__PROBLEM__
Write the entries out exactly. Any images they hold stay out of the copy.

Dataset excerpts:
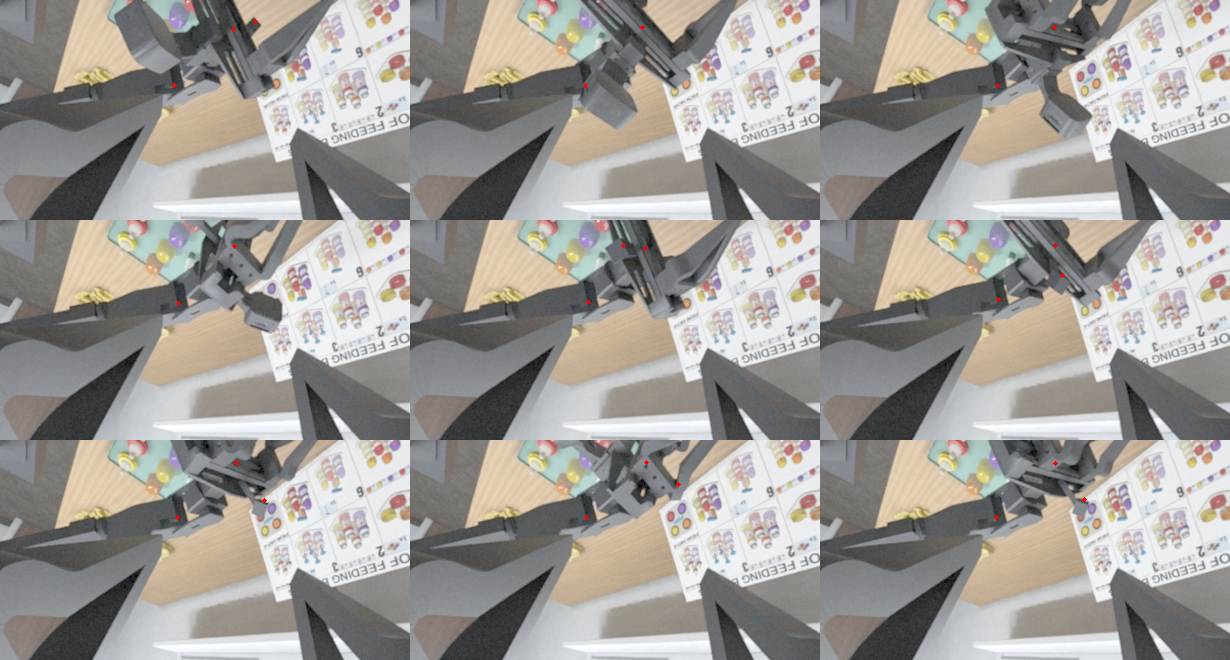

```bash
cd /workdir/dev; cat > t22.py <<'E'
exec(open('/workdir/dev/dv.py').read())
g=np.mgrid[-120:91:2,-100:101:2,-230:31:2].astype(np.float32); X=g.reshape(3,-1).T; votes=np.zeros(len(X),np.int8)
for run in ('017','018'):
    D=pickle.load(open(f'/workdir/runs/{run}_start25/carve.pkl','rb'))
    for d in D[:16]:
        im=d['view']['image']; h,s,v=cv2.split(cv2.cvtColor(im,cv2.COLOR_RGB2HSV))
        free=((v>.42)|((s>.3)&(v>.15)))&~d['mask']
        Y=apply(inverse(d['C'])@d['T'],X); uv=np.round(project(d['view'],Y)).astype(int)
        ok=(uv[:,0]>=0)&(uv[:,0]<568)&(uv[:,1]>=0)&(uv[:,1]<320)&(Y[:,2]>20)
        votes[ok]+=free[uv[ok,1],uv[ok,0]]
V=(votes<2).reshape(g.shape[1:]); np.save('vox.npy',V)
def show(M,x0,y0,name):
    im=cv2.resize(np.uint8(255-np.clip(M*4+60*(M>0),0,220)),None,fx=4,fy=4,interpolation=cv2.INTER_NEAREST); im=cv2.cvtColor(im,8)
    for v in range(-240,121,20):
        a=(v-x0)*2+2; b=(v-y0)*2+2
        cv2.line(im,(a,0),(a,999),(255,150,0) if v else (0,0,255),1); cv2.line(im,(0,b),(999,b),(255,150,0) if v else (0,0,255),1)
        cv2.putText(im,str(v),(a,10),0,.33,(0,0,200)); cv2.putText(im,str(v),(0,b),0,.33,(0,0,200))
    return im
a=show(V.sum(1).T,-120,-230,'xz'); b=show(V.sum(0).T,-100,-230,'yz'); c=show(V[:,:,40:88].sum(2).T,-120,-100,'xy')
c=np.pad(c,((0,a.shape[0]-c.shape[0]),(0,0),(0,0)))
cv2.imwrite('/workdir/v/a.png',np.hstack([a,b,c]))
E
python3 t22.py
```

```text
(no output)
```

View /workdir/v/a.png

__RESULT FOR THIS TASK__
```bash
cd /workdir/dev; cat > t22.py <<'E'
exec(open('/workdir/dev/dv.py').read())
g=np.mgrid[-120:91:2,-100:101:2,-230:31:2].astype(np.float32); X=g.reshape(3,-1).T; votes=np.zeros(len(X),np.int8)
for run in ('017','018'):
    D=pickle.load(open(f'/workdir/runs/{run}_start25/carve.pkl','rb'))
    for d in D[:16]:
        im=d['view']['image']; h,s,v=cv2.split(cv2.cvtColor(im,cv2.COLOR_RGB2HSV))
        free=((v>.42)|((s>.3)&(v>.15)))&~d['mask']
        Y=apply(inverse(d['C'])@d['T'],X); uv=np.round(project(d['view'],Y)).astype(int)
        ok=(uv[:,0]>=0)&(uv[:,0]<568)&(uv[:,1]>=0)&(uv[:,1]<320)&(Y[:,2]>20)
        votes[ok]+=free[uv[ok,1],uv[ok,0]]
V=(votes<2).reshape(g.shape[1:]); np.save('vox.npy',V)
def show(M,x0,y0,name):
    im=cv2.resize(np.uint8(255-np.clip(M*4+60*(M>0),0,220)),None,fx=4,fy=4,interpolation=cv2.INTER_NEAREST); im=cv2.cvtColor(im,8)
    for v in range(-240,121,20):
        a=(v-x0)*2+2; b=(v-y0)*2+2
        cv2.line(im,(a,0),(a,999),(255,150,0) if v else (0,0,255),1); cv2.line(im,(0,b),(999,b),(255,150,0) if v else (0,0,255),1)
        cv2.putText(im,str(v),(a,10),0,.33,(0,0,200)); cv2.putText(im,str(v),(0,b),0,.33,(0,0,200))
    return im
a=show(V.sum(1).T,-120,-230,'xz'); b=show(V.sum(0).T,-100,-230,'yz'); c=show(V[:,:,40:88].sum(2).T,-120,-100,'xy')
c=np.pad(c,((0,a.shape[0]-c.shape[0]),(0,0),(0,0)))
cv2.imwrite('/workdir/v/a.png',np.hstack([a,b,c]))
E
python3 t22.py
```

```text
(no output)
```

View /workdir/v/a.png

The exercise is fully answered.